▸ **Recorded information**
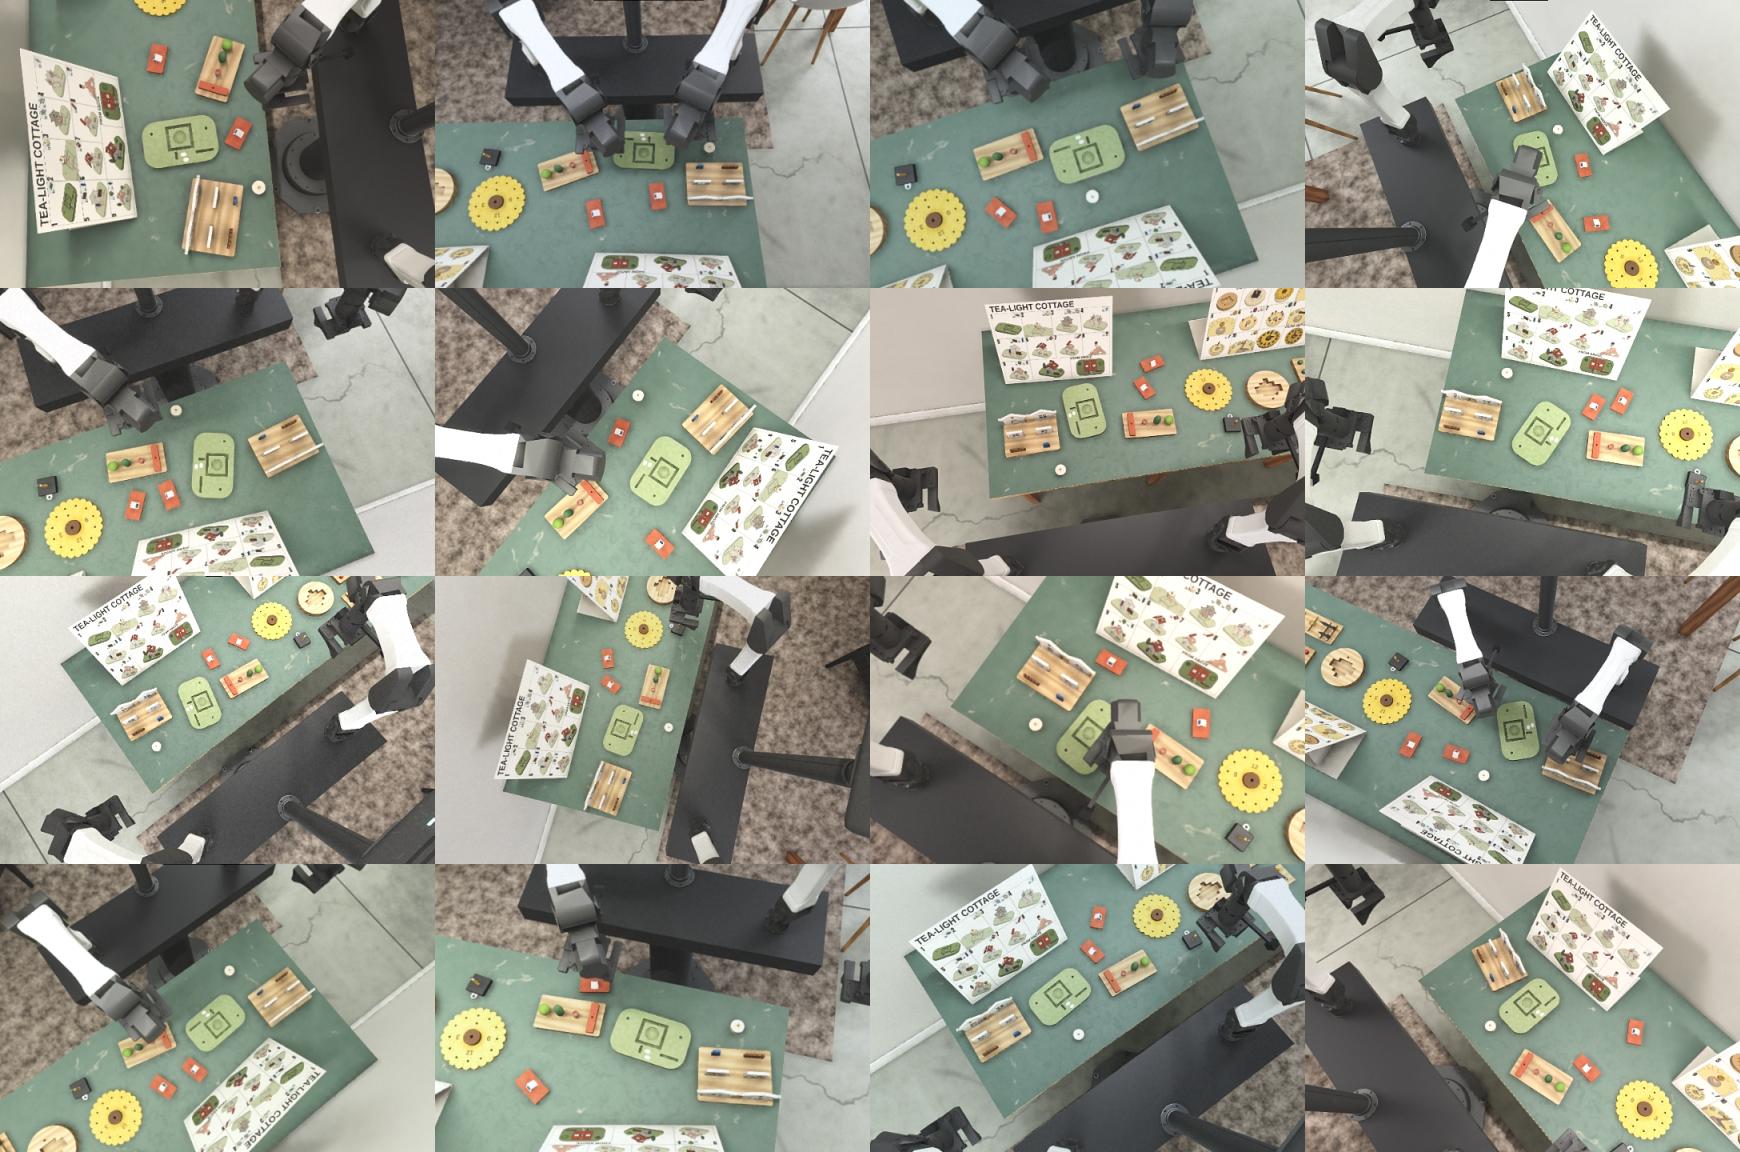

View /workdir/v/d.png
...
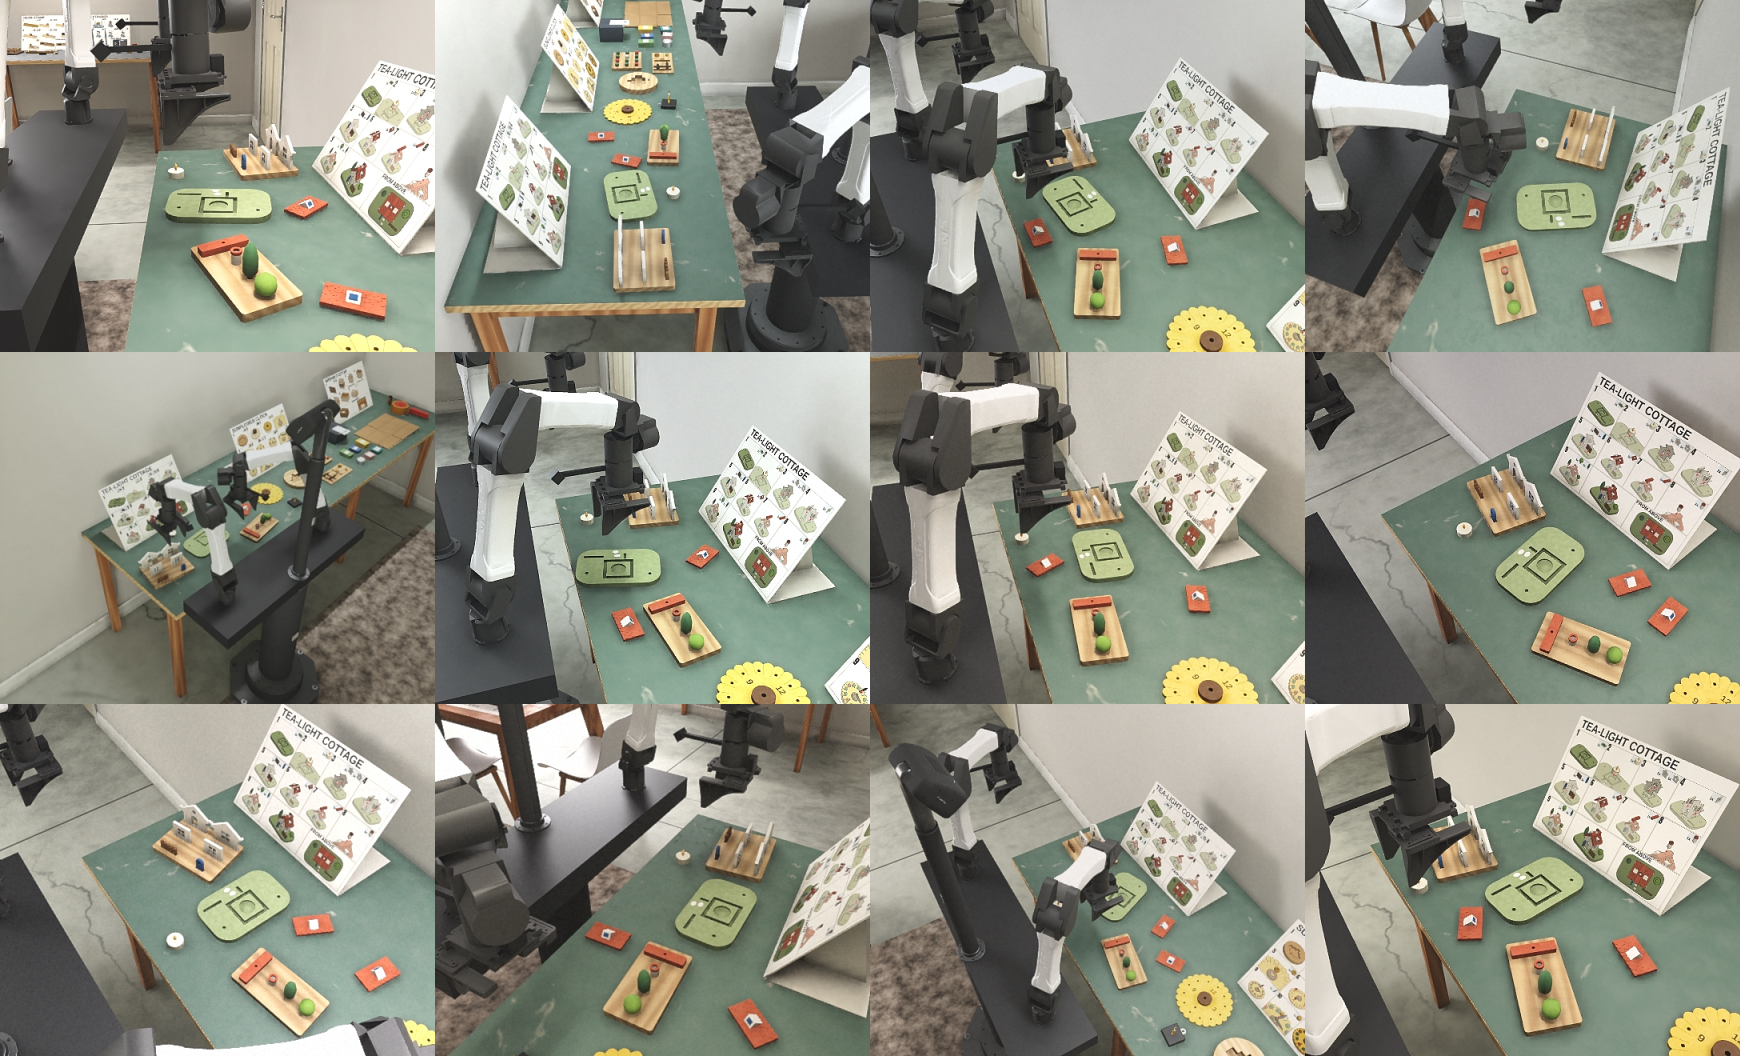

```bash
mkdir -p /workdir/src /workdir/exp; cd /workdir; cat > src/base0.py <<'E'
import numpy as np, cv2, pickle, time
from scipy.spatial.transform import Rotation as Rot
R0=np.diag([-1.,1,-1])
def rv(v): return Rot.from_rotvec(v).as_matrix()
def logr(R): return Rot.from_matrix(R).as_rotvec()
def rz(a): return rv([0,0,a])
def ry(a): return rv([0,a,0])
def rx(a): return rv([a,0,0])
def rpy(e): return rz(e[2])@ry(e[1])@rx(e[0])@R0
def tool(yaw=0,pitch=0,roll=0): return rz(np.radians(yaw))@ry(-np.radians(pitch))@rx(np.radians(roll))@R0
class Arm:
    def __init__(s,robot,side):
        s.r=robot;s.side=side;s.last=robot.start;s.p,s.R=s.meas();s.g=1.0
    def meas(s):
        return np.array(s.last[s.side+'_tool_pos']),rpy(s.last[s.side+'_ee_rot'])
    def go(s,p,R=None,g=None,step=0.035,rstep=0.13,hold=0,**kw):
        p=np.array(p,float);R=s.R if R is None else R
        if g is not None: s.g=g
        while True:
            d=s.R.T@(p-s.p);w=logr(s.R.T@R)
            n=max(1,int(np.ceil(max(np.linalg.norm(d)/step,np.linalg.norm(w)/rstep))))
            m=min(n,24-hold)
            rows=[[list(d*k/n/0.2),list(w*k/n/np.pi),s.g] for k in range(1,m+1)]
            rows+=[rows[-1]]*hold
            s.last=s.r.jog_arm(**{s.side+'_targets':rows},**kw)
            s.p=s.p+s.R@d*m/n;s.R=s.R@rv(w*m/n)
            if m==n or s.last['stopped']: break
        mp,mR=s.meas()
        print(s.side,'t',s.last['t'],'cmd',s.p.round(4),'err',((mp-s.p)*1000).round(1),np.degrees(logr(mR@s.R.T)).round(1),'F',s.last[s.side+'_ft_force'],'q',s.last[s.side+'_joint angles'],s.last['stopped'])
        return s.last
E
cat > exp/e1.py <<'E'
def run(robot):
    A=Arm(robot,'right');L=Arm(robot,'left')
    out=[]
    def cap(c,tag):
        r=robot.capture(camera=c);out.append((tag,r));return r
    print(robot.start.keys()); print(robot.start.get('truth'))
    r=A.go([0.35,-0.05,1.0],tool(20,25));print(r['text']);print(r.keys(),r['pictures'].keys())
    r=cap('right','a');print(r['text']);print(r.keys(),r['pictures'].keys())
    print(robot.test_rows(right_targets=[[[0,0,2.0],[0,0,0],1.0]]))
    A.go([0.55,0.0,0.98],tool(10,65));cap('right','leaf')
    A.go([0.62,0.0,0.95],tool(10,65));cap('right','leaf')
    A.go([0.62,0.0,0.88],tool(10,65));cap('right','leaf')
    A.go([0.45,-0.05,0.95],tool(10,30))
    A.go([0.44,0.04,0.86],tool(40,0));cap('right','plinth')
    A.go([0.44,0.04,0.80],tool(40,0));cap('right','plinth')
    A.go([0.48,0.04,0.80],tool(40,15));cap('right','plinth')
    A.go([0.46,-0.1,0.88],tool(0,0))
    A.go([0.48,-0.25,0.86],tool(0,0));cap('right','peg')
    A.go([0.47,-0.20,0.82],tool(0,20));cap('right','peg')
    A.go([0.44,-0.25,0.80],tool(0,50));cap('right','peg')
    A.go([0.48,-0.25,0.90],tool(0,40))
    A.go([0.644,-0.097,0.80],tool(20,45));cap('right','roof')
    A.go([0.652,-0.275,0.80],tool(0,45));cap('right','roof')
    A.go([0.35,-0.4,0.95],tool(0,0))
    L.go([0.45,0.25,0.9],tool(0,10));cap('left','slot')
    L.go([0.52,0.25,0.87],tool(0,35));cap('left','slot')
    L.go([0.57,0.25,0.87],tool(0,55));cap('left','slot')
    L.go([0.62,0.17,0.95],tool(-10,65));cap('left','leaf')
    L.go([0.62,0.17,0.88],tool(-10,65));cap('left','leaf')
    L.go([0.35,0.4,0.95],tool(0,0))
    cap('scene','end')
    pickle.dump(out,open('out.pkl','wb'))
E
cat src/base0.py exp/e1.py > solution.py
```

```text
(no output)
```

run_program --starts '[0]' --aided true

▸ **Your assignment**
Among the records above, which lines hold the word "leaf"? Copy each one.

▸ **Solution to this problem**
    A.go([0.55,0.0,0.98],tool(10,65));cap('right','leaf')
    A.go([0.62,0.0,0.95],tool(10,65));cap('right','leaf')
    A.go([0.62,0.0,0.88],tool(10,65));cap('right','leaf')
    L.go([0.62,0.17,0.95],tool(-10,65));cap('left','leaf')
    L.go([0.62,0.17,0.88],tool(-10,65));cap('left','leaf')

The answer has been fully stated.